La modificación a la NOM-051, especificaciones generales de etiquetado para alimentos y bebidas no alcohólicas preenvasados-información comercial y sanitaria, publicada el 27 de marzo del presente año, concretamente el sistema de etiquetado frontal en los productos envasados que “sobrepasen” los estándares arbitrariamente permitidos en nutrimentos críticos (contenido calórico, azucares, grasas, sodio), pone en riesgo no solo el sistema de propiedad intelectual en México, sino que carece de todo sustento científico y técnico especialmente en lo relacionado con la imposición de sellos y leyendas precautorias. Pues si lo que buscaba la autoridad con la modificación a una norma ya existente y mucho más coherente, era acabar y reducir el sobrepeso, la obesidad y las enfermedades crónicas no transmisibles que tienen un origen multifactorial no fue la medida mejor planeada.

En cuanto al sobrepeso la Suprema Corte de Justicia de la Nación en 2018, reconoció el problema grave de nuestro país.

“… si bien México ocupa los primeros puestos a nivel mundial en sobrepeso y obesidad, no obedece al contenido del etiquetado frontal nutrimental, sino a diversos factores que tienen su origen en el seno familiar; sus costumbres, sus hábitos; sus pasatiempos; de forma tal que la manera de combatir esos problemas corresponde no solo al Estado, sino a todos sus habitantes.

“Se explica, debe tomarse en consideración que existen factores endógenos, como son las razones metabólicas, genéticas, endócrinas o psicológicas; y, factores exógenos como pueden ser el sedentarismo, la falta de educación nutricional, el concepto de belleza; los efectos secundarios de medicamentos; las condiciones ambientales; la conducta social; mayor ingesta de alcohol o el ambiente laboral; y todos esos factores, contribuyen al sobrepeso y a la obesidad.

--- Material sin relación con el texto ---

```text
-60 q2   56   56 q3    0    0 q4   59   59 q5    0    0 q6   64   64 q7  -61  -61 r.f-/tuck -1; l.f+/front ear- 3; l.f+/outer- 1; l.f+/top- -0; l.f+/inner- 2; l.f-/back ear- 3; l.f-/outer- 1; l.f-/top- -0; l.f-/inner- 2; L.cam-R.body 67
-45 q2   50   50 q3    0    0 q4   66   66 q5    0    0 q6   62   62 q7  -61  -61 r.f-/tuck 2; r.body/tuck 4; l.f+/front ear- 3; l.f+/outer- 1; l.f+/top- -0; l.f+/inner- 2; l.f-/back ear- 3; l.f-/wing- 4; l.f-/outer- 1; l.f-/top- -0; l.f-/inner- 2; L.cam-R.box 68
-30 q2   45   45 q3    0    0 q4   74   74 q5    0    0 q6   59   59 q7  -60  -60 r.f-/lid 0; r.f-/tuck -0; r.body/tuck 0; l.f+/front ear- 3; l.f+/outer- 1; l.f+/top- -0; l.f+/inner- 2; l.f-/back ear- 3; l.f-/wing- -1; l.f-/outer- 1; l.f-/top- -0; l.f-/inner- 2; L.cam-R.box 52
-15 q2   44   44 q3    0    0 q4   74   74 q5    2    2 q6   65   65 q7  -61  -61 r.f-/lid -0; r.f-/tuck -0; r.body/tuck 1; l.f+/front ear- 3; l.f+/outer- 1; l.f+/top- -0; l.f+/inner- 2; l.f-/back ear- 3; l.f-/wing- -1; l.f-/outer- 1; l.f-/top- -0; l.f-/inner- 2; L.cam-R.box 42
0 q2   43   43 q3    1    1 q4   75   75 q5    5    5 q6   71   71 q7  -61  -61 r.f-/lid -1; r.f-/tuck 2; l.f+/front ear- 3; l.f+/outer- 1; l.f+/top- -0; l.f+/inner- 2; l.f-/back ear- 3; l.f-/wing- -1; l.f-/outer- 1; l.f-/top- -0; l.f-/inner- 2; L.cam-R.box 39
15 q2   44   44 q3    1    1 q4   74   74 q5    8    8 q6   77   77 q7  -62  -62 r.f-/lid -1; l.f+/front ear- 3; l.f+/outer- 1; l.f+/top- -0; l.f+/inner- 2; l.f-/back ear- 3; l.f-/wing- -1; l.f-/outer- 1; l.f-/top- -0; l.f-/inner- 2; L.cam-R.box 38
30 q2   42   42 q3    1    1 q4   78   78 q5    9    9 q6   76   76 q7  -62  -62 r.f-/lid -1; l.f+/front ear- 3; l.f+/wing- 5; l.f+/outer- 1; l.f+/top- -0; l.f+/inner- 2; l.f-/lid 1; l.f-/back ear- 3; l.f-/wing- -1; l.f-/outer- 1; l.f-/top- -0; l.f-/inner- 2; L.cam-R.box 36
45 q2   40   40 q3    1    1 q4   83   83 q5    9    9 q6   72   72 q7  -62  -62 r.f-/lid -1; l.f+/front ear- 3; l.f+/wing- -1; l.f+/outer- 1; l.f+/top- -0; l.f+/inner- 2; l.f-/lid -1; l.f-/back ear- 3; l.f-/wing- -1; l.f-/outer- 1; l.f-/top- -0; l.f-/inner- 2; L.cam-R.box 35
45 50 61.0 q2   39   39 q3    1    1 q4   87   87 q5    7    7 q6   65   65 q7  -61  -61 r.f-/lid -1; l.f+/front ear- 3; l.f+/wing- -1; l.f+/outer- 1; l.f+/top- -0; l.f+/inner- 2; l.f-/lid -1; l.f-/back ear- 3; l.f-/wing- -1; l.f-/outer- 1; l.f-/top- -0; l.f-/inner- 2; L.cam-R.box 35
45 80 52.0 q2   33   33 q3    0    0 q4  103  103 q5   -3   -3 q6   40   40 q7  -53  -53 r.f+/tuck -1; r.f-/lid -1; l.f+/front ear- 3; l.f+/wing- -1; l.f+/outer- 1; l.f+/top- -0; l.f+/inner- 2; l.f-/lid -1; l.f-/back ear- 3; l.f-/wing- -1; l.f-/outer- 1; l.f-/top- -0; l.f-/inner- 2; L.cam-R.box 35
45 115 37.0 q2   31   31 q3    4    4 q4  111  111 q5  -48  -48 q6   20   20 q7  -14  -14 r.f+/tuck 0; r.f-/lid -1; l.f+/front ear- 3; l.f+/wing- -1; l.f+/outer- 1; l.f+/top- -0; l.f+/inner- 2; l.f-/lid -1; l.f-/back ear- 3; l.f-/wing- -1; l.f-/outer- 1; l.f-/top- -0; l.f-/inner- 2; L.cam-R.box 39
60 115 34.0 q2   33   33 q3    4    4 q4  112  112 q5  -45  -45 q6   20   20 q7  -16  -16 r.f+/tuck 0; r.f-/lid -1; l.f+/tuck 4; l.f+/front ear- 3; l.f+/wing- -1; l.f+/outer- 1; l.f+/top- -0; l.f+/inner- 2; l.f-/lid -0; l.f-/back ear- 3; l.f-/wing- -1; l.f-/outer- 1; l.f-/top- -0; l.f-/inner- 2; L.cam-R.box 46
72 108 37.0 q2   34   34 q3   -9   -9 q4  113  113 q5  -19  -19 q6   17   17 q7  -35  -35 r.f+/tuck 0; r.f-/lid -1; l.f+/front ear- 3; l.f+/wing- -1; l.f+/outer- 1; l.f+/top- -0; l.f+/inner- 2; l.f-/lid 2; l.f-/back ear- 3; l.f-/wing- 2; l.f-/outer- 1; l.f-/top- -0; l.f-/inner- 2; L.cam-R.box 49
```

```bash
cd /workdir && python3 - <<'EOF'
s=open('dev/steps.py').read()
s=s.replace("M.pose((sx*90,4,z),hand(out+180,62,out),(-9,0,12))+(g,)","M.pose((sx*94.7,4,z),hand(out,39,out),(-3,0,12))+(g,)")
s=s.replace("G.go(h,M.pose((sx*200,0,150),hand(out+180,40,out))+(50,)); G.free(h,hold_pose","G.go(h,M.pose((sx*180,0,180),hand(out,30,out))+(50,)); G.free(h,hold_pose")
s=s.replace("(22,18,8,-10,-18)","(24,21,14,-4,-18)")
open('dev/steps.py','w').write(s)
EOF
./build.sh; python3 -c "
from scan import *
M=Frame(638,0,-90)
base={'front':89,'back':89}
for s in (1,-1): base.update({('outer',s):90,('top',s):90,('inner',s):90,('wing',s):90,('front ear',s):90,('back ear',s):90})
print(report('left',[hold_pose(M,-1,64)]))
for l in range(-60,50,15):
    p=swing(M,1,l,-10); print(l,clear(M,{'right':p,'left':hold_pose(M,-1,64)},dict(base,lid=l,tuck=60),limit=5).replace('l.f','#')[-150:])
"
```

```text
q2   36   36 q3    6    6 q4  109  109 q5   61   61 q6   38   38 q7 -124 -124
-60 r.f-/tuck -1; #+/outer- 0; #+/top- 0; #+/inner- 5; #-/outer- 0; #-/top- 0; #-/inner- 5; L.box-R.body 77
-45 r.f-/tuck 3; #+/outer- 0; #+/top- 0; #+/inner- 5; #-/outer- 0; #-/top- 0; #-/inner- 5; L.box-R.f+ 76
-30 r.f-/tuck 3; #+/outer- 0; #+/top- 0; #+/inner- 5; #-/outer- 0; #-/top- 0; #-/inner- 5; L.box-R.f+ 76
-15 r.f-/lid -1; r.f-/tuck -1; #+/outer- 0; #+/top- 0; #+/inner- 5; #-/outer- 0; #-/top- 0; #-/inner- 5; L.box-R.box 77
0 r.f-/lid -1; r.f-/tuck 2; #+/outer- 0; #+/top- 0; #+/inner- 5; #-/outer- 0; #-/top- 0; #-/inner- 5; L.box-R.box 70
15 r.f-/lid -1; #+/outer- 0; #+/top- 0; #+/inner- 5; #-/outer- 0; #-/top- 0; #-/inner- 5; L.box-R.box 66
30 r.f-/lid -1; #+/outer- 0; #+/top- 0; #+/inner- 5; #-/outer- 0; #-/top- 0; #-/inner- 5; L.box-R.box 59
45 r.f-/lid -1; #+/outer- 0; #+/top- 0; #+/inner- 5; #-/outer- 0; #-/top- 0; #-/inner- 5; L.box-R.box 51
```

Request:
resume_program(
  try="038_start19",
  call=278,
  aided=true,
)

“Biológicamente se puede ser propenso si se proviene de una familia con obesidad si se tiene un alto peso al nacer, pero también al elegir los menús que comprenden la dieta diaria y el no hacer ejercicio desempeñan un papel muy importante en la aparición de la enfermedad en determinados individuos.

“Por supuesto que un ingreso calórico, la ingesta de grasa saturada o la de carbohidratos, conlleva a la ganancia de grasa; empero, la poca o nula actividad física, dormir más horas de las debidas al día, o un excesivo reposo, provocan un gasto mínimo de calorías que termina incrementando el peso corporal.”

“…no hay un modelo de etiquetado que indefectiblemente evidencie ser el idóneo.”

“…informar en el etiquetado los azúcares añadidos no terminará con el sobrepeso y la obesidad, ya que como previamente se explicó, se trata de enfermedades que obedecen a múltiples factores, pero finalmente, como se indicó, sean azucares extrínsecos o intrínsecos, un alto consumo de ambas sin actividad física o una dieta no balanceada, no evitará la acumulación de grasa corporal…”

La realidad es que el perfil nutrimental establecido por la autoridad en la modificación a la norma, carece de sustento científico y técnico suficiente, apartándose del modelo de perfiles nutrimentales recomendados por la Organización Mundial de la Salud (OMS) y la Organización Panamericana de la Salud (OPS), una más de las arbitrariedades de la 4T pues a la fecha El Programa Sectorial de Salud 2019-2024 no ha sido publicado en el Diario Oficial de la Federación.

Esperemos que sean muchos los que se unan a las acciones de inconstitucionalidad de esta modificación normativa que viola el principio de igual de trato a productos envasados vs no envasados, granel, y los cuales pueden perfectamente concurrir en un mismo punto de venta, viola el derecho a consumidores a estar debidamente informados porque este etiquetado no dice la verdad, la libertad de comercio, derechos adquiridos en materia de propiedad intelectual y muchos otros más.